ARTS . Shelf Life

Amber Alert

Hannah Pittard's The Fates Will Find Their Way and Sarah Braunstein's The Sweet Relief of Missing Children

Published: Mar 2, 2011

In HANNAH PITTARD's The Fates Will Find Their Way (Ecco, Jan. 25), we meet adolescent Trey Stephens, who, in 25 years' time, ends up in jail for seducing an old friend's underage daughter. In The Sweet Relief of Missing Children (Norton, Feb. 28), Sarah Braunstein introduces us to a peeping tom, then an adoptive mother guiltily aroused by her teenage son's erection, then an obedient 12-year-old who can't stop talking to strangers. The difference between these books, at least when it comes to the damaged and the unsavory, is of extent rather than kind.

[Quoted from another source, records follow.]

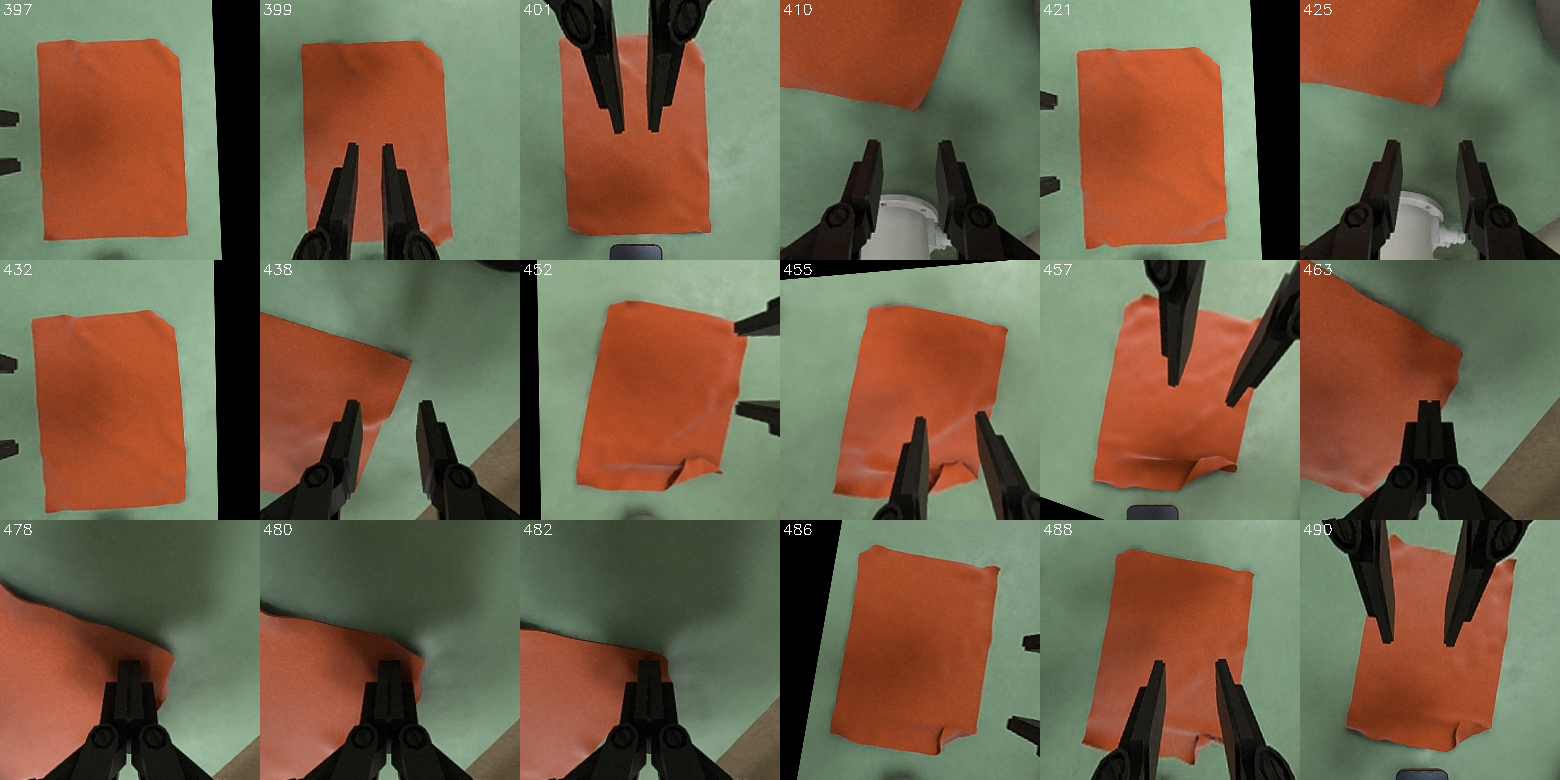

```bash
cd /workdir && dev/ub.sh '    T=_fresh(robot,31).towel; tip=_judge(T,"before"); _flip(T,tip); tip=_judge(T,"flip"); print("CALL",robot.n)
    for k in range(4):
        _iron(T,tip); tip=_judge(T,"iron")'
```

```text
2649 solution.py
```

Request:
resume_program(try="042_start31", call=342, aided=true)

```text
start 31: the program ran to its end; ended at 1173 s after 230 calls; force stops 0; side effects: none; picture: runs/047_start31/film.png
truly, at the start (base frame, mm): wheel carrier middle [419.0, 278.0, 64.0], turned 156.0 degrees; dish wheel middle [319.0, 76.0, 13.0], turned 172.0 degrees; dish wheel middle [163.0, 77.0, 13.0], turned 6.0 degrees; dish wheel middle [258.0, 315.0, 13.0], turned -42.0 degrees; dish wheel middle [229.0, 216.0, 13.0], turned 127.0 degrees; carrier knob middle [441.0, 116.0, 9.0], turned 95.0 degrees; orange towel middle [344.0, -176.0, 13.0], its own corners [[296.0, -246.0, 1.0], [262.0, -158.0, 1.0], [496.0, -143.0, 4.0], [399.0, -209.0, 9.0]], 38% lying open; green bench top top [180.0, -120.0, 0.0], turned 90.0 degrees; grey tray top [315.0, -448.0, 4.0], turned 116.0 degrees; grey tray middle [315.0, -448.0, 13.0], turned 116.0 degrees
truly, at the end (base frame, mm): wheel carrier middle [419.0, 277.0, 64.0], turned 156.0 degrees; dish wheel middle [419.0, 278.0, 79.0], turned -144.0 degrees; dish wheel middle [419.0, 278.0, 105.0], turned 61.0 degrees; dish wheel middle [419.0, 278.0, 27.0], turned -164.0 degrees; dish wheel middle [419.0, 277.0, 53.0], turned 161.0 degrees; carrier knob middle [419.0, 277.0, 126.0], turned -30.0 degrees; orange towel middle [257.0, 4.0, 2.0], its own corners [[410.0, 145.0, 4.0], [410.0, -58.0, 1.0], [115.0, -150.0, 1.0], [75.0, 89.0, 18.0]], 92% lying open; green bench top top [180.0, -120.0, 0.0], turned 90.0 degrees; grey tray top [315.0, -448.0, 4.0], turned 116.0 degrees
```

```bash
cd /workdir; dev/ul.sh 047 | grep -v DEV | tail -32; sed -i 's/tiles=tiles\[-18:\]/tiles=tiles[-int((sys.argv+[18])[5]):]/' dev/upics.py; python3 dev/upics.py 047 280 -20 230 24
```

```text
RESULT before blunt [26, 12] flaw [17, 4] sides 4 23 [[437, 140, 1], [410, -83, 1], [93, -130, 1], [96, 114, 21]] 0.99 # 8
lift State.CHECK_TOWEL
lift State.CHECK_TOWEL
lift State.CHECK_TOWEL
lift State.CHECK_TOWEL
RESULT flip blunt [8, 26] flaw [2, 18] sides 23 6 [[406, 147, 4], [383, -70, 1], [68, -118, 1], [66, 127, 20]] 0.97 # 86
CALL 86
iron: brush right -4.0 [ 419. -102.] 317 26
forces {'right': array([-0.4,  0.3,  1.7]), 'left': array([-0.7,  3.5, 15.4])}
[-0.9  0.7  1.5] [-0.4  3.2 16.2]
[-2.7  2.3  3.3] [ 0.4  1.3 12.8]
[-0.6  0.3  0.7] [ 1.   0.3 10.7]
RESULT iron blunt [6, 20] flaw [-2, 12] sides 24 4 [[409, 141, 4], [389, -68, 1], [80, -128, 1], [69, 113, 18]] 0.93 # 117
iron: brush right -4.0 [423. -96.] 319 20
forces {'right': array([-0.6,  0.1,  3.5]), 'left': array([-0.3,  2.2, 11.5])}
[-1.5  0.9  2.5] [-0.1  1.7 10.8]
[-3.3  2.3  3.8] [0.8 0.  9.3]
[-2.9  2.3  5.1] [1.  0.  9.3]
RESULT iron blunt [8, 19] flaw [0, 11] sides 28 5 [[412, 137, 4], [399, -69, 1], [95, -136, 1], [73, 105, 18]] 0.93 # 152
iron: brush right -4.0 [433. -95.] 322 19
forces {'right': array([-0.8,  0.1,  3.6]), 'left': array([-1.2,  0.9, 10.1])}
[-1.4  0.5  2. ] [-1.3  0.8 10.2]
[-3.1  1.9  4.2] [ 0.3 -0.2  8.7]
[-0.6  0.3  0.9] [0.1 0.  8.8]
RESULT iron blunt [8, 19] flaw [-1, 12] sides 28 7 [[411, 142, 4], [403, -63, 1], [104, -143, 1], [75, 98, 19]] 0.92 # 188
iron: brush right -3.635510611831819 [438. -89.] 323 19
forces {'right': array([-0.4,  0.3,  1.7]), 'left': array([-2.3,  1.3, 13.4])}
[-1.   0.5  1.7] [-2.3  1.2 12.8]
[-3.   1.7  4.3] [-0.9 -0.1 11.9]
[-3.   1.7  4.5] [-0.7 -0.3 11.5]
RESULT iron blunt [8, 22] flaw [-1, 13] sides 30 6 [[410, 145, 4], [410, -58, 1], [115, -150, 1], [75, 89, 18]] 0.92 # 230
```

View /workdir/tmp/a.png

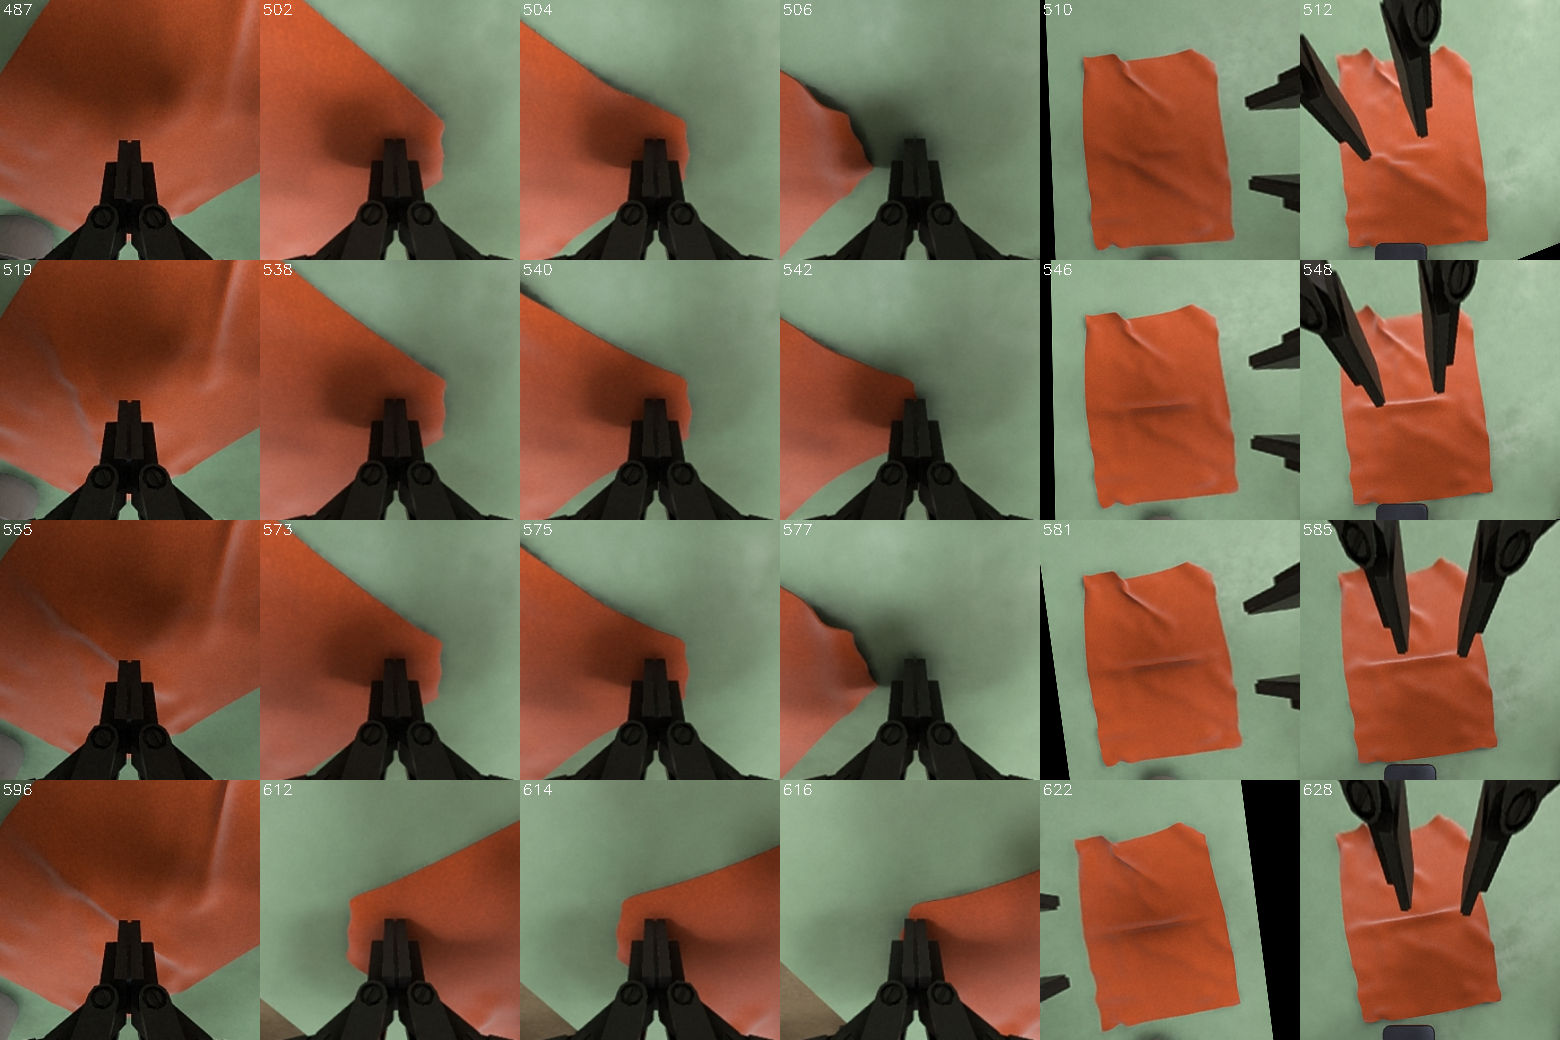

After all, both hinge on children who go missing. For Pittard, it's Nora Lindell, a red-haired, golden-skinned high school junior who disappears on Halloween. For Braunstein, it seems like half her cast acts out a cascading multigenerational procession of recurring runaways and kidnappings, each one its own variation on themes of flight, abandonment and theft. Despite this obvious kinship, these two debut novels diverge almost completely in how they build themselves around an absent, vanished center.

Pittard's striking beginning — she opens by sending word of Nora's disappearance via a neighborhood phone tree — comes less from the situation than from the voice she delivers it in: an abstracted, omniscient first-person plural, a "we" that represents the collective of Nora's male classmates. It's distancing, mildly creepy, thoroughly voyeuristic — and as the obsessive "we" telling the story begins to speculate about what actually happened to Nora, whether she left or disappeared, Pittard uses that pronoun to implicate her readers in that speculation, that uncertainty.

For Braunstein, the loss of a child is obviously terrifying but also immediately liberating. (One runaway daughter's mother thinks, against her will, that "the last 16 years had been a figment, and this was her real life, alone, hers and Hank's, that she'd gone through with the abortion.") It's also played out against the backdrop of an indifferent world: Another mother, approached by a stranger, is on the attack. "Damn the Church. Damn the helpers. ... They want to be assured their own girls don't get stolen. It's an insurance policy, their help. Damn them all, every one of them, and damn you too."

The adolescent male collective of Fates, on the other hand, never approaches such an emotional temperature. Without the specificity of individual injury, these (mostly) nice suburban boys understand that they don't have a right to it, that such fierce claims are reserved for those who do more than stand by and watch and speculate.

As time goes on without any resolution, those (mostly) nice suburban boys do their best to fill up the emptiness of Nora's disappearance. They court her younger sister, and then they ostracize her; they embellish each others' eyewitness testimonies, and then they daydream and speculate competing alternative histories for Nora. By the end of the book, adolescent curiosity has hardened into a collective adult fixation, commandeering Nora's story as "something that was ours alone, and always had been," because they "had earned our fantasies about Nora Lindell; we had kept her legacy alive." Contrasting sharply with the Vaseline-lensed soft focus of Pittard's "we," the solidity of Braunstein's prose grounds her story. Her images emerge muscular and marbled, focused and rich. A 7-year-old, "fascinated still by sewer sludge and bottle caps, by the faces in kneecaps," gets lost on his first trip to the big city; a young wife, convinced she's unworthy of her husband and daughter, imagines her "faith and fidelity like apple seeds she'd swallowed by accident, in her but not of her, working their way out." These images aggregate into sharply individualized characters, each one clearer than any of the boys in Fates, who only bear names and capsule histories.

The sharp specificity of Braunstein's characters works best in short sections, before overwhelming the senses like over-patterned wallpaper. The difference is between the large scale and the small; but, even more than that, the difference between books as surface-similar as these is one of ambition against execution.